The Bally Arcade/Astrocade, as you said, does have plenty of untapped potential. The system was released in January 1978. The screen resolution (160x102) was quite good in comparison to other systems of the time period. Even then, in the system documentation, this was considered low resolution. The chips could also be run at high resolution (320x204), but there is no way to take advantage of this unless RAM and modification to the Astrocade motherboard is made.

 

The system could show four colors on screen at once, or 8 colors on the left and right side. With some tricks, additional colors, from the palette of 256 colors, could be shown on the screen. I won't go to further details about the system here. If you are interested, there's an excellent FAQs about this console, here:

 

http://www.ballyalley.com/faqs/bally-astrocade_faq.txt

 

here:

 

http://www.ballyalley.com/faqs/astrocade_cart_and_hardware_faq.txt

 

and here:

 

http://www.glankonian.com/~lance/Ballyfaq.html

 

The Pac Man clone and the Wizard of Wor clone and the Crazy Climber clone are especially nice looking arcade ports

You picked three great games for the system, of which only the Wizard of Wor clone (Incredible wizard) was released in early 1980s. The Pac-Man clone (Muncher) was released in small quantities at the time, while the Crazy Climber game is a modern homebrew from 2011. All of these games control wonderfully using the astrocade's "hand controller."

 

But the library is small and the audience is small.

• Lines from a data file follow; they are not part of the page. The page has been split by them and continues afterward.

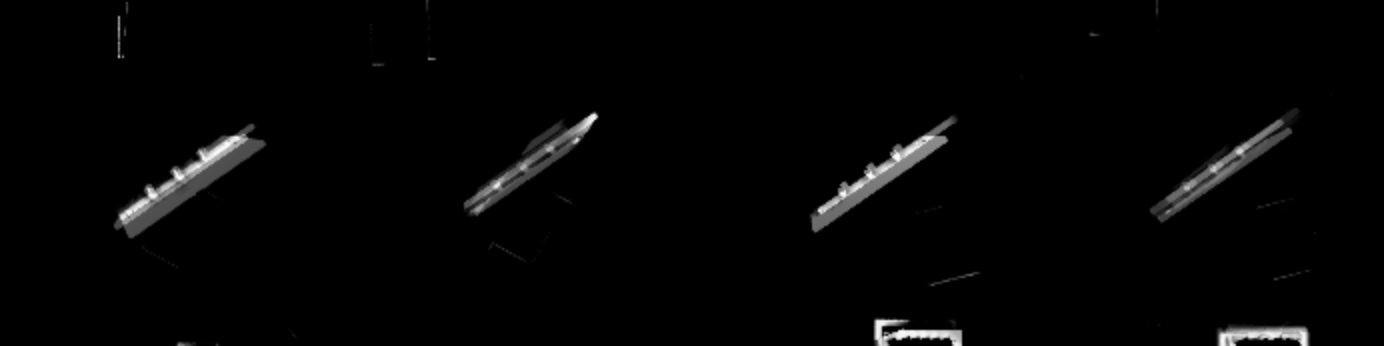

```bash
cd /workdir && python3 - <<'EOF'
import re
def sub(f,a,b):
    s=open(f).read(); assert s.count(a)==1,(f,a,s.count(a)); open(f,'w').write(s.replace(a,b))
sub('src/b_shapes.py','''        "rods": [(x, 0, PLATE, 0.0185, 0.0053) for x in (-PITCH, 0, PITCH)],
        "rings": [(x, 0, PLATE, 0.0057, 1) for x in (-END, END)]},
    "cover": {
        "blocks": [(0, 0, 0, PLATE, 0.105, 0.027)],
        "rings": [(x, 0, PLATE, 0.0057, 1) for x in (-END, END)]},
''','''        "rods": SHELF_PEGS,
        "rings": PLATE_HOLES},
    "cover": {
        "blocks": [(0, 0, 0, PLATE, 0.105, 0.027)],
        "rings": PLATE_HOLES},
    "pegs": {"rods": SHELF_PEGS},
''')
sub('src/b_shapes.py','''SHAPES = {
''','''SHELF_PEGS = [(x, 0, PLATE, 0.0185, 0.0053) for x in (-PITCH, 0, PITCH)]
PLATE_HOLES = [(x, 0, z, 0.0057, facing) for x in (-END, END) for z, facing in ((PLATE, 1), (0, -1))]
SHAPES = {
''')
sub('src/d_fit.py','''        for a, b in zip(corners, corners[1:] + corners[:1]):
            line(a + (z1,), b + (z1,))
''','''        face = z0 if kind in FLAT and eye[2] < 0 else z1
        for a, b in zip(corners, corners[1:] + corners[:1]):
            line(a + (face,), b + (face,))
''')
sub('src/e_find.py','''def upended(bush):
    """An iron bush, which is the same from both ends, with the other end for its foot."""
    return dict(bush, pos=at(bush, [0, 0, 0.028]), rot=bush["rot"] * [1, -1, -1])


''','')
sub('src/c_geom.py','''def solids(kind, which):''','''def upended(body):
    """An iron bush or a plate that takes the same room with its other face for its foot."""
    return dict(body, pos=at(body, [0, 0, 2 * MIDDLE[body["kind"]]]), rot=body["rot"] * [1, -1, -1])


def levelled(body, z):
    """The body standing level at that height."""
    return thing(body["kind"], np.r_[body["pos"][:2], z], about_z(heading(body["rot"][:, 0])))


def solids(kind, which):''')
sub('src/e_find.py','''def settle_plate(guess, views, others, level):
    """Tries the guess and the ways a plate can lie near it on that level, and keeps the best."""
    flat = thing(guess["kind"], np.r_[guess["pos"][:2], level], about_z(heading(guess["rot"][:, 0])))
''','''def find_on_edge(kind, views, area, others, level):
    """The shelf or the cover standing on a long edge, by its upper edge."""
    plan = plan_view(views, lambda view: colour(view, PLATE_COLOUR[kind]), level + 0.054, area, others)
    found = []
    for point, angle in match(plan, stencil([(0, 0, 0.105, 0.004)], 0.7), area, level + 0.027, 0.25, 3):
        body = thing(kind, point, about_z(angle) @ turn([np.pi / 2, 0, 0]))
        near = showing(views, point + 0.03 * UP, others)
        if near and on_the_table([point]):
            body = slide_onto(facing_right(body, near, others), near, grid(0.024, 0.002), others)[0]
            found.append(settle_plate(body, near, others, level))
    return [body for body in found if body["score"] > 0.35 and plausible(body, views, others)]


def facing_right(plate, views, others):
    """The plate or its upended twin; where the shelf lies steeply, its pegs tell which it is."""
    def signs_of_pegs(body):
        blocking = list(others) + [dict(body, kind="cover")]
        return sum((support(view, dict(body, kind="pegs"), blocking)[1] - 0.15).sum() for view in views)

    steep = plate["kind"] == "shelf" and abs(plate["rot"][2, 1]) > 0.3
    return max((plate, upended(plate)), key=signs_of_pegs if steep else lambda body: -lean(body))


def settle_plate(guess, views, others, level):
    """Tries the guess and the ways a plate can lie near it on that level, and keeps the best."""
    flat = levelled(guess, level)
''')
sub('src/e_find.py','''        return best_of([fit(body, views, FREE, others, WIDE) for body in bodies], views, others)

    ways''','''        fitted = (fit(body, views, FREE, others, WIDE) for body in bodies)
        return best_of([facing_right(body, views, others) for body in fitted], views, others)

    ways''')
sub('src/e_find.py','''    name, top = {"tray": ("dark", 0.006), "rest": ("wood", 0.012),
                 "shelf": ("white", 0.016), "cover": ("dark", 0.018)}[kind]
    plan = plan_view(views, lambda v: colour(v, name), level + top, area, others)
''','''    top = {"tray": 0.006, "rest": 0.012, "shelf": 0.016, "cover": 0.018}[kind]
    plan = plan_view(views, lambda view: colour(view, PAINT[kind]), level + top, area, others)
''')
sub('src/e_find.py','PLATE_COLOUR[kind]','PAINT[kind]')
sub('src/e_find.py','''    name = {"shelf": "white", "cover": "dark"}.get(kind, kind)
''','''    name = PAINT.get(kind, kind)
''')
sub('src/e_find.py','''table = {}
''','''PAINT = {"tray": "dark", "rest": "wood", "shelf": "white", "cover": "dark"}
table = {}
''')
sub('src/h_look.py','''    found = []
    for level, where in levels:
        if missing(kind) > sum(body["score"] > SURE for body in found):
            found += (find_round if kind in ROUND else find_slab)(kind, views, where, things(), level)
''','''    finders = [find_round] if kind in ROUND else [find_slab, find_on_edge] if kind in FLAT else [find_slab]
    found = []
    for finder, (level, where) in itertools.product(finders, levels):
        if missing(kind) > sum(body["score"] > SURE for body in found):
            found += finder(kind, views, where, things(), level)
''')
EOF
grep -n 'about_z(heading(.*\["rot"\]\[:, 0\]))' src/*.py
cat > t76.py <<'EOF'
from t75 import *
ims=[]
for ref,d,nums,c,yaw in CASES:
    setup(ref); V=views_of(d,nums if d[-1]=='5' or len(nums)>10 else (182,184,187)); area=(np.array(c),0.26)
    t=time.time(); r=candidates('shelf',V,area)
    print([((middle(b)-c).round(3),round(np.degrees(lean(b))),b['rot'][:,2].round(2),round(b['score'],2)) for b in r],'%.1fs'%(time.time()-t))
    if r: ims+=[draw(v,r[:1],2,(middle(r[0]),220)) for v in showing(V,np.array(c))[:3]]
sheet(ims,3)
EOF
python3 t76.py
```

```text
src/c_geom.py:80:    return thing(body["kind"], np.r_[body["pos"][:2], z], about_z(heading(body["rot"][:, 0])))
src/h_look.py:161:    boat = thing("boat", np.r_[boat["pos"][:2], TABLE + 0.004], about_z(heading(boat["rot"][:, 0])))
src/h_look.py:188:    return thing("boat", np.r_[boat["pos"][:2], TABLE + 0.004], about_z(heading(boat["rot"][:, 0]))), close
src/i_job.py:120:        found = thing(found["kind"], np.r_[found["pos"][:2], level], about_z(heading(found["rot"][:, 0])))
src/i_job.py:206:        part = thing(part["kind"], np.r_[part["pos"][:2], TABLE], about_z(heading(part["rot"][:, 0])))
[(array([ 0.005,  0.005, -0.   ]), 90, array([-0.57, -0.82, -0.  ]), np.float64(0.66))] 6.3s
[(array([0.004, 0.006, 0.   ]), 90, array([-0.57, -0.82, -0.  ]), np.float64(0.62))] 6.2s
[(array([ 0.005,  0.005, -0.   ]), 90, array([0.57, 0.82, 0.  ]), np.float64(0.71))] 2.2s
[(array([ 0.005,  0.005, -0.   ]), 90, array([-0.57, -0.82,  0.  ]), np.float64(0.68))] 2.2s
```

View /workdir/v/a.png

The astrocade's audience was always small. Even at the time of its release, there were only a few hundred-thousand consoles available. I've heard some people compare the astrocade to the Neo Geo. I'm not sure that is an accurate comparison, but it may be in the same ballpark.

 

As you mentioned, the library of astrocade cartridge games is quite small. Its saving grace at the time was that the system could run BASIC, and users exchanged programs via two main newsletters. Also, there were several small companies that specialized in selling BASIC programs for the astrocade on tape. Some people have a hard time playing BASIC games now, but if you're curious about these sort of games, then in just the past few months (March of 2019) the ability to load "AstroBASIC" games has been added to the MAME emulator. In addition, the emulator now supports loading Blue Ram BASIC programs that can use additional RAM above the built-in 4K limit.

 

I don't know much about the machine, but looking at some of the software makes it look as if it was potentially much better than a 2600 or an Intellivision.

I'm not sure if the astrocade is better than either the 2600 or the Intellivision. They all have differences and advantages. Because of the flexibility of the 2600's hardware design, that system has been able to be pushed incredibly far due to ultra clever programming. The same can be said of the Intellivision too. I would also like to see just how far the astrocade can be pushed. I think that the homebrew game "War," an 8K Worlards clone, does a fine job of showing what the system is capable of accomplishing.

 

Here is a review of "War:"

 

 

In all my years of collecting, I've never seen one in the wild.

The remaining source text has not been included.